Beyond this quest for building unifying models based on physical principles, we should not forget that transcriptional regulation lies at the core of a myriad of diverse biological phenomena that we have only scratched the surface of. Simply taking a quantitative, single-cell view of gene regulation can offer unprecedented insights about the way a particular biological process works and make us revisit the way we think about it.
As I have argued here, toggling between model systems offers several advantages, how- ever, it is does not come without risk. The practice of citing faulty research in animals models to buttress claims about plants goes back to the very origins of plant biology. Theophrastus, considered the father of botany, claimed that spontaneous generation in plants should not be taken with suspicion since it had already been demonstrated in animals:
If some [plants] are generated in both ways, spontaneously as well as by seed, there is no absurdity: so some animals similarly come from two sources, both from other animals and from earth.
It would be presumptuous for me to pretend that I have avoided the same mistake, but that did not stop me from trying. Chapter 1 consists on a comparative overview of novel insights about transcriptional regulation in Arabidopsis thaliana (Arabidopsis) and Drosophila acquired in the course of my research. In it, I try to find unifying themes and put results in the context of the field at large. Chapter 1 is also intended to give a relatively detailed overview of this dissertation and so many of its figures are found in chapters that deal with specific topics.
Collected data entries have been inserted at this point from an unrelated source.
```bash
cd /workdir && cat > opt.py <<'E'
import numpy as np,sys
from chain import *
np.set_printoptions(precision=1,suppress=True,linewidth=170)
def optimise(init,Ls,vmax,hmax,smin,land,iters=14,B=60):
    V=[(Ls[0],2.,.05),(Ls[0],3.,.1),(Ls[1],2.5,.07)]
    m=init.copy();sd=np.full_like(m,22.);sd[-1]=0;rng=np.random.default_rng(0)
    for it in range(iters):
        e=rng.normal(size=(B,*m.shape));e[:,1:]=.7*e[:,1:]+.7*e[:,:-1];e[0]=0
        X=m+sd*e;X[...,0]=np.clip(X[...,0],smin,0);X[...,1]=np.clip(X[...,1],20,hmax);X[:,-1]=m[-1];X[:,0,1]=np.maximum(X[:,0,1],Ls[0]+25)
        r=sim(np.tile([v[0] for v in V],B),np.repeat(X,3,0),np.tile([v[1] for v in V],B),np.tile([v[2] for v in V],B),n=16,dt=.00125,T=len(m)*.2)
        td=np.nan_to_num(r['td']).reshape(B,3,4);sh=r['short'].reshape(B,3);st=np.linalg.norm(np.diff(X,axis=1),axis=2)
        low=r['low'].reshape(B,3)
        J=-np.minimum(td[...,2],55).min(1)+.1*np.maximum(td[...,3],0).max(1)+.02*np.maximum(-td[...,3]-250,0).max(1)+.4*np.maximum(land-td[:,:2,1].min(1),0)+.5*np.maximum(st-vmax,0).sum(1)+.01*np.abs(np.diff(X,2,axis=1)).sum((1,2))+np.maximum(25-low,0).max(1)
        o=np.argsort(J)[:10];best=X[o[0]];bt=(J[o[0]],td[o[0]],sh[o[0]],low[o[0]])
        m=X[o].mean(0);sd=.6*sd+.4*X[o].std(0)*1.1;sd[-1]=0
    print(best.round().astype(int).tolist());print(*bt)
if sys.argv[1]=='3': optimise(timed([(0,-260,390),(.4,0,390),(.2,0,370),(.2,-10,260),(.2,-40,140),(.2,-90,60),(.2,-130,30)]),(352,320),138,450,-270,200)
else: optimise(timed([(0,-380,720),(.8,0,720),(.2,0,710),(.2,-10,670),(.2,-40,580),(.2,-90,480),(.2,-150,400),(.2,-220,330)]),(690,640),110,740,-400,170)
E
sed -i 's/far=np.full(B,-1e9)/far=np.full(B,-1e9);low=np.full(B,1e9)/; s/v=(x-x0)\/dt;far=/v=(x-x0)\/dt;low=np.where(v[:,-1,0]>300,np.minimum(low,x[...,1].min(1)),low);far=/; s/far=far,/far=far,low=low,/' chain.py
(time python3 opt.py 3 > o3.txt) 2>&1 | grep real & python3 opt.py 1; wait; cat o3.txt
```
The rest of the chapters are as follows. In chapter 2, I describe the motivations to establish optogenetic tools to manipulate transcription factors in Drosophila embryos and the results from our efforts. Chapter 3 contains a manuscript that is currently in preparation that describes the development of a minimal synthetic transcriptional system in Drosophila and the insights we have gained from it. Chapter 4 contains a manuscript currently in bioRxiv and under peer review that describes how transcription operates at the single cell level in plants. Chapter 5 builds upon the live imaging tools presented in Chapter 4 and describes experiments to measure the dynamics of light signaling during a dark to light transition in Arabidopsis seedlings. Finally, in Chapter 6, I outline experiments that I was unable to finish that point to potential future directions.